What helped him settle down was what he discovered that day in the hills. He had fallen in love with the area and was looking for an investment that could keep him there. He came across a property, just up the road from the well-known waterfalls just to the north of the center of town.

It was a house that was never completed, just a shell. Ryan bought it and transformed it into a four-room B&B and butterfly sanctuary called Mariposario Montezuma Gardens.

Soon after starting the renovation effort, Ryan was joined by his brother Josh, 40, who had been working in the assisted living industry back in the U.S. He only came down for a visit…but Montezuma exerted its pull on Josh, too.

“I was supposed to be here just to help him turn it into a B&B. But I never went back,” says Josh. “I really liked the small town feel.”

Josh too has felt healthier after settling in Montezuma. The clean air and water contrasted greatly with the industrial pollution found in the U.S.

“We like this area because it’s rural, like where we grew up,” says Ryan, (the brothers are from Washington State).

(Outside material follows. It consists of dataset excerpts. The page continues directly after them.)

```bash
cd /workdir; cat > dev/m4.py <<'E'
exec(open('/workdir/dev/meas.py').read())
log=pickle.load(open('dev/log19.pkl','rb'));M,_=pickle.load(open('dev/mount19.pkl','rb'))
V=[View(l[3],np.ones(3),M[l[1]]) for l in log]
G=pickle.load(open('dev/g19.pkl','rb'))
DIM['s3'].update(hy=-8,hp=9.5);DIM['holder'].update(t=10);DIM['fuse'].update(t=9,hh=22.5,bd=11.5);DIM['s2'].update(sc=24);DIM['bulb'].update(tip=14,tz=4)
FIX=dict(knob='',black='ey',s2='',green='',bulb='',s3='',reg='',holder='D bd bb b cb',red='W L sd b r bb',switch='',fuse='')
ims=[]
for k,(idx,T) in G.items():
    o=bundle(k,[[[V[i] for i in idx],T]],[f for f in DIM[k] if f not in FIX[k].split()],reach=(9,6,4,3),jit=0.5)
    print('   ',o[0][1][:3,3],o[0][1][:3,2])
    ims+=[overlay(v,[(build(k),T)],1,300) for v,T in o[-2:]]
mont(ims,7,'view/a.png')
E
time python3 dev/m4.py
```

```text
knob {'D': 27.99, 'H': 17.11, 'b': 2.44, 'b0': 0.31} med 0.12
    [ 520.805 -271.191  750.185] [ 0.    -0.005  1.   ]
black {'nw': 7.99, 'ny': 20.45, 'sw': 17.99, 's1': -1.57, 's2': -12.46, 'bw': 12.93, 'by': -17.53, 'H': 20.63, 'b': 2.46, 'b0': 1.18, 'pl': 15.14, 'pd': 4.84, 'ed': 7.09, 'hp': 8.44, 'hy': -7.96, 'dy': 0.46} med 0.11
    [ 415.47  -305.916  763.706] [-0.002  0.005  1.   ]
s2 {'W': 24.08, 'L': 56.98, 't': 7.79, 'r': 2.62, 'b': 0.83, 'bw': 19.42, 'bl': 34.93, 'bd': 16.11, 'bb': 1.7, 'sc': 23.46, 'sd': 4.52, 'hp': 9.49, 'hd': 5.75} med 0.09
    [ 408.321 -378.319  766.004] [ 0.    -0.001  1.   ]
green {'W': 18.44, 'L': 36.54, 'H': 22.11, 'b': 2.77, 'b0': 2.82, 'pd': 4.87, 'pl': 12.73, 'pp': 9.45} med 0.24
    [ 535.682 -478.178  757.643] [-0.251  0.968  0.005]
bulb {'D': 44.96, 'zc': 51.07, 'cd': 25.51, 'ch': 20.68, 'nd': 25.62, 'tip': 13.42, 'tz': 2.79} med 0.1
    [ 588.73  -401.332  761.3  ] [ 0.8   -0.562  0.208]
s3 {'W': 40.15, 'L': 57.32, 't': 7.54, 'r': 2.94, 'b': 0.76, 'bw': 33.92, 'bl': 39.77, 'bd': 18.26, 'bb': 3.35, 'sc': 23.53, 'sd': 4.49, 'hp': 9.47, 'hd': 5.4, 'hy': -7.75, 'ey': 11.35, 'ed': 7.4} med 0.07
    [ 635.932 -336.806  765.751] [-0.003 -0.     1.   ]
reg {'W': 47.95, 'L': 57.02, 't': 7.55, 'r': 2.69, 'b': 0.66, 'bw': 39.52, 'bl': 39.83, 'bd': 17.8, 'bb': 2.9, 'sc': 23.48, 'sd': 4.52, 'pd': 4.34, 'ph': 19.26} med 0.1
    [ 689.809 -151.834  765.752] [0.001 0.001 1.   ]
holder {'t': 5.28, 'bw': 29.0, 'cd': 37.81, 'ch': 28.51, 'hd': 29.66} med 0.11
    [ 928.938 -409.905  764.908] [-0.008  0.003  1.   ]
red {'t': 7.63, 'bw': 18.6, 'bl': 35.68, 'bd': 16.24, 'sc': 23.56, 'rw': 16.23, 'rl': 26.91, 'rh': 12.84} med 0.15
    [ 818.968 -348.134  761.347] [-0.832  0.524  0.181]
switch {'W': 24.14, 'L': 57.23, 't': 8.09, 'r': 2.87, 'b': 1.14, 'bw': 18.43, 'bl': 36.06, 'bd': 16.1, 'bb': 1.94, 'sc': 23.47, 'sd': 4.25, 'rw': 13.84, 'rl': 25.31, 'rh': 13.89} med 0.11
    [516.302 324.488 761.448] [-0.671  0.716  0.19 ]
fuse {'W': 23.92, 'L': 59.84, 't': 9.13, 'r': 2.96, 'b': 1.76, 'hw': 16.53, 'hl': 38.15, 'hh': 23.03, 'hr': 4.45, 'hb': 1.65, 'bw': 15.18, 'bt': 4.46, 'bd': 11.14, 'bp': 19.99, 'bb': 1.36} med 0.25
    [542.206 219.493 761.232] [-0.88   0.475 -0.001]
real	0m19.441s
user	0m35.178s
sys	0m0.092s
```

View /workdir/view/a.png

Ryan hadn’t previously worked with butterflies before this project. But he wanted something to set his place apart from the other hotels and hostels in town. The butterfly enclosure is on-site with the B&B and offers tours to anyone visiting town—although the B&B brings in the vast majority of their revenue. They also have a breeding center.

They have eight to 12 species in the garden at any one time, which is fully enclosed so no butterflies escape.

Ryan and Josh keep an eye on the butterflies and help their guests. But it’s overall a laidback life. Ryan spends a lot of time with his young family and brews beer, too, in small batches for friends and his guests.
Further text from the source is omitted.